The Supreme Court in Scheuer v. Rhodes, 416 U.S. 232, 94 S.Ct. 1683, 40 L.Ed.2d 90, considered the varying scope of qualified immunity in a broader context than Pierson v. Ray, and held:

“These considerations suggest that, in varying scope, a qualified immunity is available to officers of the executive branch of Government, the variation being dependent upon the scope of discretion and responsibilities of the office and all the circumstances as they reasonably appeared at the time of the action on which liability is sought to be based. It is the existence of reasonable grounds for the belief formed at the time and in light of all the circumstances, coupled with good faith belief, that affords basis for qualified immunity of executive officers for acts performed in the course of official conduct.”

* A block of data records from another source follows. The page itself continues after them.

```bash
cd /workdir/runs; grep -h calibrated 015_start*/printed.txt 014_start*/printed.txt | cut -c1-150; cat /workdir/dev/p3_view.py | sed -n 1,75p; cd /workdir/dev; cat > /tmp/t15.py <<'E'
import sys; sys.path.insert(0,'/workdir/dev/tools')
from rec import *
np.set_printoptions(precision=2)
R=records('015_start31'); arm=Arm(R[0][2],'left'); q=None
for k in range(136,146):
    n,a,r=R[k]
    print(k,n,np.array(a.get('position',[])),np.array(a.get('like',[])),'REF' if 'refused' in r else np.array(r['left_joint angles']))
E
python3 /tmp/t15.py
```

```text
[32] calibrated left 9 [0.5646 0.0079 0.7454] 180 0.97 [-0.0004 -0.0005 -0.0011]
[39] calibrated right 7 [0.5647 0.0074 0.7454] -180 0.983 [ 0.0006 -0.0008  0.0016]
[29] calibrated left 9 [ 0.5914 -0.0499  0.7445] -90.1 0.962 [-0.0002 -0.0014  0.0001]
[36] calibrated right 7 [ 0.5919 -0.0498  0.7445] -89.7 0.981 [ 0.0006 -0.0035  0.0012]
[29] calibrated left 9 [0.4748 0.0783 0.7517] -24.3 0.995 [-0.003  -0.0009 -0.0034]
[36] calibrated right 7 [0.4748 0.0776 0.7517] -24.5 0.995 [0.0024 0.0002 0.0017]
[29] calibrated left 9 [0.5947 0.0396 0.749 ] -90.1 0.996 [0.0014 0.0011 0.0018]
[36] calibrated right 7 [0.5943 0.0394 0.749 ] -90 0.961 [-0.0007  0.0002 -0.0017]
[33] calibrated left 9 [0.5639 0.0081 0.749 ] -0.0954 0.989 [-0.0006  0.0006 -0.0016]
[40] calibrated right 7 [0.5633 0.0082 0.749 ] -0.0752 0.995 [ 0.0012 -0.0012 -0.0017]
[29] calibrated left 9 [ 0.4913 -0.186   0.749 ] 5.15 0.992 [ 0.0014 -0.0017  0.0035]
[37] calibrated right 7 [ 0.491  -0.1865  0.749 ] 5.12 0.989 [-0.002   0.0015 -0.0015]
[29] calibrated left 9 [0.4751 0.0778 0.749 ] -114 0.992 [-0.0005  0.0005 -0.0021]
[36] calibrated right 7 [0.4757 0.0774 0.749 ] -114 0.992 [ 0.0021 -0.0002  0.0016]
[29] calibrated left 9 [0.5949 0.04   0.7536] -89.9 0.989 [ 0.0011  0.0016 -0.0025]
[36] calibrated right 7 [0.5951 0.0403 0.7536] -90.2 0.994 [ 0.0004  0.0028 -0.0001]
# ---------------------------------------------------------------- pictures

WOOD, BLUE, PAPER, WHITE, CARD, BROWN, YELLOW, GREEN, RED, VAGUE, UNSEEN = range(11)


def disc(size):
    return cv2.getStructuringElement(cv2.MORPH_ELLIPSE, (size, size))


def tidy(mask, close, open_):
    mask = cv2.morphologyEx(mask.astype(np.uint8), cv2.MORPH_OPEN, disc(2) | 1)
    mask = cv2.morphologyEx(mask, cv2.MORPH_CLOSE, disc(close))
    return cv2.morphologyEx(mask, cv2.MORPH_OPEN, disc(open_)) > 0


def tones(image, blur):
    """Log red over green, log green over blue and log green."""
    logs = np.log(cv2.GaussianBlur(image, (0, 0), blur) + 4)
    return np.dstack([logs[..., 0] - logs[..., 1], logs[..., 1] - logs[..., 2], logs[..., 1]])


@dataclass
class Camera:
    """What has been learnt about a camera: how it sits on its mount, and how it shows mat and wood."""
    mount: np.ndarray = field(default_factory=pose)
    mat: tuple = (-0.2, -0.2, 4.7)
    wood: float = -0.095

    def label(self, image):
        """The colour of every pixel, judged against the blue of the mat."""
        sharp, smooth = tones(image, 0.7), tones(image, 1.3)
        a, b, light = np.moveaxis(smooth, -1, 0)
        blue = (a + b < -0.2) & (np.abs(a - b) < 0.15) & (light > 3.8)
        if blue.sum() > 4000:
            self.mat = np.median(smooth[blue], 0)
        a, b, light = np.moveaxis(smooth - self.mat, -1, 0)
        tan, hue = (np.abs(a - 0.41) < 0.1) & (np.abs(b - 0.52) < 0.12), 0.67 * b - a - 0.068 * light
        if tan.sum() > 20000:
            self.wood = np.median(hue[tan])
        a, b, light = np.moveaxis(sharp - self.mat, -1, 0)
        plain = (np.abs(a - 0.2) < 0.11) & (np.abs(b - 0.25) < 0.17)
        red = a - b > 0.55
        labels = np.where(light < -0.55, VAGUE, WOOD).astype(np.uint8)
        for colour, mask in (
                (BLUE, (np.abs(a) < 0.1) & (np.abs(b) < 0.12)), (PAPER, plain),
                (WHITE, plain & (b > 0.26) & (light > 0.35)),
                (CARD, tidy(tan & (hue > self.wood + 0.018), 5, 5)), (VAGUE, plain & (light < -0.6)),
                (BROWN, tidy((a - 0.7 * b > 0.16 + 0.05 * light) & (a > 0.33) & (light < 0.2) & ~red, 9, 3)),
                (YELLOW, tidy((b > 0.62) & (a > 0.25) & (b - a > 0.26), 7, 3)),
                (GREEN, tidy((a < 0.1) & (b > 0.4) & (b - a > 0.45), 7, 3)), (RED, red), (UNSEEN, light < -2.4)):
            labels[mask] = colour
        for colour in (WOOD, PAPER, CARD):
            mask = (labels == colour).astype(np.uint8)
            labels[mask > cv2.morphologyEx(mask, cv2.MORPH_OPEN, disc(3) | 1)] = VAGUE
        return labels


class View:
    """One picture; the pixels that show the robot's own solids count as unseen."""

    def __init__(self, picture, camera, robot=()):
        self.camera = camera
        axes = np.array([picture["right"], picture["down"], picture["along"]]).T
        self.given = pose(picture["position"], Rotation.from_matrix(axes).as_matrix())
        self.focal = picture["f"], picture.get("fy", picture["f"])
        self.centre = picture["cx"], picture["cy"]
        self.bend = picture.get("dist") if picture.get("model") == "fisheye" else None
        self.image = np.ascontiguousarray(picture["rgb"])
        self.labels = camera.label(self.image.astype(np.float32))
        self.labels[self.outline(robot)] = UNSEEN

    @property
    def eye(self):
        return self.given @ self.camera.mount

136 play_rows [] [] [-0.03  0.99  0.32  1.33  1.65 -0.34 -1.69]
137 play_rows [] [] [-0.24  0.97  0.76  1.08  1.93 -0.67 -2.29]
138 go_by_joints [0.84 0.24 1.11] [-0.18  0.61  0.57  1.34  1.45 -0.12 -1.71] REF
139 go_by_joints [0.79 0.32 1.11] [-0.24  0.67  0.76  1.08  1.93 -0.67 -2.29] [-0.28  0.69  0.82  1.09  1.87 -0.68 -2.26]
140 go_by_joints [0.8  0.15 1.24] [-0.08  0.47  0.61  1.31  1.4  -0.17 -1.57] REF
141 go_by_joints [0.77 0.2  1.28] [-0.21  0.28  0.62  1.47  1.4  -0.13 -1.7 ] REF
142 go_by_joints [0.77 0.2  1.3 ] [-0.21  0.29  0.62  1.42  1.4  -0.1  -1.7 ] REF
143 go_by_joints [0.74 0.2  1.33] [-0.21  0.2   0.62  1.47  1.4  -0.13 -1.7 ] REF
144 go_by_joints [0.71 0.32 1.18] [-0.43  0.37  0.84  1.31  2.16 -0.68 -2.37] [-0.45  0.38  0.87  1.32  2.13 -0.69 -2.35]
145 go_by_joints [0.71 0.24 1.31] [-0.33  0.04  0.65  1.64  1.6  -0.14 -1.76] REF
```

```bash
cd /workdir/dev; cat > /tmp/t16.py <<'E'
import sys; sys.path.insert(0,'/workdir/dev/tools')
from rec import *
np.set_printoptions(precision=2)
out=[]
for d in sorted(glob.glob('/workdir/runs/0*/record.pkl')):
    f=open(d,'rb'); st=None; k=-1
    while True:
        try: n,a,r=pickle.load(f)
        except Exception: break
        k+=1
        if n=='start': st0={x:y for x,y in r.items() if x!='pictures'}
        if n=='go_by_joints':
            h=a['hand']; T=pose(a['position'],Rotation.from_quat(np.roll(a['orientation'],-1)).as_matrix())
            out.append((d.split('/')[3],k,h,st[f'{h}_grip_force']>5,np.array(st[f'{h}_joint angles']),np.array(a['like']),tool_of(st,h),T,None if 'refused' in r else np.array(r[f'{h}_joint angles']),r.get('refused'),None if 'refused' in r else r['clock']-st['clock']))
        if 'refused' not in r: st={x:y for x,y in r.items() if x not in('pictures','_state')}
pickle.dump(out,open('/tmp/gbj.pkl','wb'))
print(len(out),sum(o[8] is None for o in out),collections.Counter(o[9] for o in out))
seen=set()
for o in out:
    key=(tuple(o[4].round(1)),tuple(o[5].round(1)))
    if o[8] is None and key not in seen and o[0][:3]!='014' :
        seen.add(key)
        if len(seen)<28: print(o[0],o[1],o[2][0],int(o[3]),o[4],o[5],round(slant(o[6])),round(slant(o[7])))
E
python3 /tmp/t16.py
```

The combination of scope of discretion-'-’ with reasonable grounds for belief and' good faith belief in the circumstances as they “reasonably” appeared at the time of the action is the expressed mix of factors. Scheuer v. Rhodes is a significant indicator of the good faith — reasonable grounds application to executive branch officials of a state. See also the similar factors of discretion and malice— good-faith in Smith v. Losee, 485 F.2d 334 (10th Cir.), and Williams v. Eaton, 443 F.2d 422 (10th Cir.). The consideration of the official’s evaluation of the situation facing them is equally important to the consideration of the case before us.